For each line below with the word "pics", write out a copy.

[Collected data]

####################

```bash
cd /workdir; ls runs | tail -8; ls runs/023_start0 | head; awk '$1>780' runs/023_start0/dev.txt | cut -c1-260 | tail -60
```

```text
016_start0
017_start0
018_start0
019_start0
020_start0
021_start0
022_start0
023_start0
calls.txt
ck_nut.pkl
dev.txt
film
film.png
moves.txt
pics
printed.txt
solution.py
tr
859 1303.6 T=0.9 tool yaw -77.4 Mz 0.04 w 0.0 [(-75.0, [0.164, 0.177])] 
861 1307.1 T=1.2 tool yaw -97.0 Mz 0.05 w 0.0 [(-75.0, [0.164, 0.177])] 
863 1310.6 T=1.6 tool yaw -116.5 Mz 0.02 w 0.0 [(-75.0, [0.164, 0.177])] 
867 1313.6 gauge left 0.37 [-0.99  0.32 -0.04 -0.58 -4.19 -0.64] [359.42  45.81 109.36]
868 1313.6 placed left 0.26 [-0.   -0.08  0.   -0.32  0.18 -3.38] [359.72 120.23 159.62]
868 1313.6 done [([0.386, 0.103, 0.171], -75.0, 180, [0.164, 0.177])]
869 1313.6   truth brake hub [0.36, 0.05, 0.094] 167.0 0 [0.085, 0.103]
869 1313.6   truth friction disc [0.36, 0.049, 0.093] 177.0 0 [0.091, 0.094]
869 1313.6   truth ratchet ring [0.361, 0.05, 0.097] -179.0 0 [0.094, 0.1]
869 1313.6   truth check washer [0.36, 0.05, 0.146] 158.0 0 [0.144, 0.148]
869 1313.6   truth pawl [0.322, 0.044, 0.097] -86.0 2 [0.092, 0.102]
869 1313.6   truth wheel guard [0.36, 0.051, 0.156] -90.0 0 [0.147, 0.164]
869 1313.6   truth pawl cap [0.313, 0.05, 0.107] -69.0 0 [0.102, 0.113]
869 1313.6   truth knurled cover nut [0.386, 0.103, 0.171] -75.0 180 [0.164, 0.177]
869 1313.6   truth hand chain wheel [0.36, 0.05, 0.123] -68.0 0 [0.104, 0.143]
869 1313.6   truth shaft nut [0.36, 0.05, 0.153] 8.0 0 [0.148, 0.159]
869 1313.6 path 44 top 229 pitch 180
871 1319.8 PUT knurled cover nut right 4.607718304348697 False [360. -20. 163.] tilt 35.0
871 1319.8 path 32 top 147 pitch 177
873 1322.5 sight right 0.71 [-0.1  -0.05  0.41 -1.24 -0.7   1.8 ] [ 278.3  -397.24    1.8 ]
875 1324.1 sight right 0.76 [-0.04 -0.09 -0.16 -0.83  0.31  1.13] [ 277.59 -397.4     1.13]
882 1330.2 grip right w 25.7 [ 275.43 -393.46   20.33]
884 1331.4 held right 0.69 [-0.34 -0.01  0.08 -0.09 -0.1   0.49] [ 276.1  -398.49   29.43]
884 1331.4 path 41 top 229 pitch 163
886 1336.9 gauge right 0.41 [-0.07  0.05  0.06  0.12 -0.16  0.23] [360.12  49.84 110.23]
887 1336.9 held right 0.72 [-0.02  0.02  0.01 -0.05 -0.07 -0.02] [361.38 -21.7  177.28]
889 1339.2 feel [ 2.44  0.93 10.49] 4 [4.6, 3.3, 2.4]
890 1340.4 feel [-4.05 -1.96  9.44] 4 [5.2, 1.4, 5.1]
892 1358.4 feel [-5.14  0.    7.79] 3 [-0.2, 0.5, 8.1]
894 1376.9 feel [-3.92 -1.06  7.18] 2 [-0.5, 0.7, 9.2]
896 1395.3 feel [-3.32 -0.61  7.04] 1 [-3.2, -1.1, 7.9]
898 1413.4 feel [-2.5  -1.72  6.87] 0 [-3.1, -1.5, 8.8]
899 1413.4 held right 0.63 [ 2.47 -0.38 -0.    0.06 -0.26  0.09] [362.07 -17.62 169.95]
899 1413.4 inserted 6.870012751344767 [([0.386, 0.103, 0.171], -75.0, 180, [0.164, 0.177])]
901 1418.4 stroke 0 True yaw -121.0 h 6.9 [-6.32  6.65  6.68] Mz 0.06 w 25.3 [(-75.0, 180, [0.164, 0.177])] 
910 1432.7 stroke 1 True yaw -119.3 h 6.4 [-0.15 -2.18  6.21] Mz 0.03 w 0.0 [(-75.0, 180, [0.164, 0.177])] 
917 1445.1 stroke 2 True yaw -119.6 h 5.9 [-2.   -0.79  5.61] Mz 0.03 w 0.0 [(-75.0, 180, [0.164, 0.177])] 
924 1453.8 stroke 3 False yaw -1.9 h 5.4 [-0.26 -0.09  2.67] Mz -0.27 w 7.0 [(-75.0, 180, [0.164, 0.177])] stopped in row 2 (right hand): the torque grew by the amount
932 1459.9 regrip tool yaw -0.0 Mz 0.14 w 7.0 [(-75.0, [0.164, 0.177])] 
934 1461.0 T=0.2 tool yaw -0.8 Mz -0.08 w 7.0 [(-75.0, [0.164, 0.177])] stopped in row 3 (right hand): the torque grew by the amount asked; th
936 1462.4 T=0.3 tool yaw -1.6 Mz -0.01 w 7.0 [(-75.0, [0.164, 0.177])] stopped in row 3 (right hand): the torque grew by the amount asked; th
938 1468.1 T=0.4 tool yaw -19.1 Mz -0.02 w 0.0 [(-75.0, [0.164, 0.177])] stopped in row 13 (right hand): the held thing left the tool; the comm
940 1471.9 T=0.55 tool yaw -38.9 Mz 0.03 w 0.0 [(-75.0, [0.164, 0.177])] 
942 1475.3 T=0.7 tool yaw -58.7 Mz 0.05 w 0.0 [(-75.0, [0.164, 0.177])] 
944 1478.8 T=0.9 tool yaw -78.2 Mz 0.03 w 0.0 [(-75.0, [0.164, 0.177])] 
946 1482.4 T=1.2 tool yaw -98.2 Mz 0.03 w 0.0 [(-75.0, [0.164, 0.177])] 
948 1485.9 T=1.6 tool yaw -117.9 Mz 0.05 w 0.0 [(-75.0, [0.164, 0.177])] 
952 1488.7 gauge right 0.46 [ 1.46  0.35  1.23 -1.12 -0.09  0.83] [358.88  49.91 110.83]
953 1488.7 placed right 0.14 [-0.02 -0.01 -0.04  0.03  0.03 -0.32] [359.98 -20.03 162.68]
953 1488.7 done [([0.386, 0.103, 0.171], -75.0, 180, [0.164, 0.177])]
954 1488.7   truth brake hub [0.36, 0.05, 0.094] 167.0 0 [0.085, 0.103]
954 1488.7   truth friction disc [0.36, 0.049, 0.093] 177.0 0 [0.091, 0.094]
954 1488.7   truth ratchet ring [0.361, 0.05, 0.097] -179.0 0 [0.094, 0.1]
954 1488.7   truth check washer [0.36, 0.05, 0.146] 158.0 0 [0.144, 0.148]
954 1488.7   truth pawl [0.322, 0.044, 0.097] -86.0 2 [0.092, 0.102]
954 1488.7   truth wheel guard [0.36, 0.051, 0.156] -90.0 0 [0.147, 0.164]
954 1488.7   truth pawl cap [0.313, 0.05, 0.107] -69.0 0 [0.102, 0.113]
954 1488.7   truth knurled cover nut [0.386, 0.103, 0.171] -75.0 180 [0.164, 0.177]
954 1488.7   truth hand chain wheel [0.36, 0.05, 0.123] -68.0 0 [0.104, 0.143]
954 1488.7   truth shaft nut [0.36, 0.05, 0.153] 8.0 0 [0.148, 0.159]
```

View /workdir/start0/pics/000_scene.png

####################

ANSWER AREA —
pics
View /workdir/start0/pics/000_scene.png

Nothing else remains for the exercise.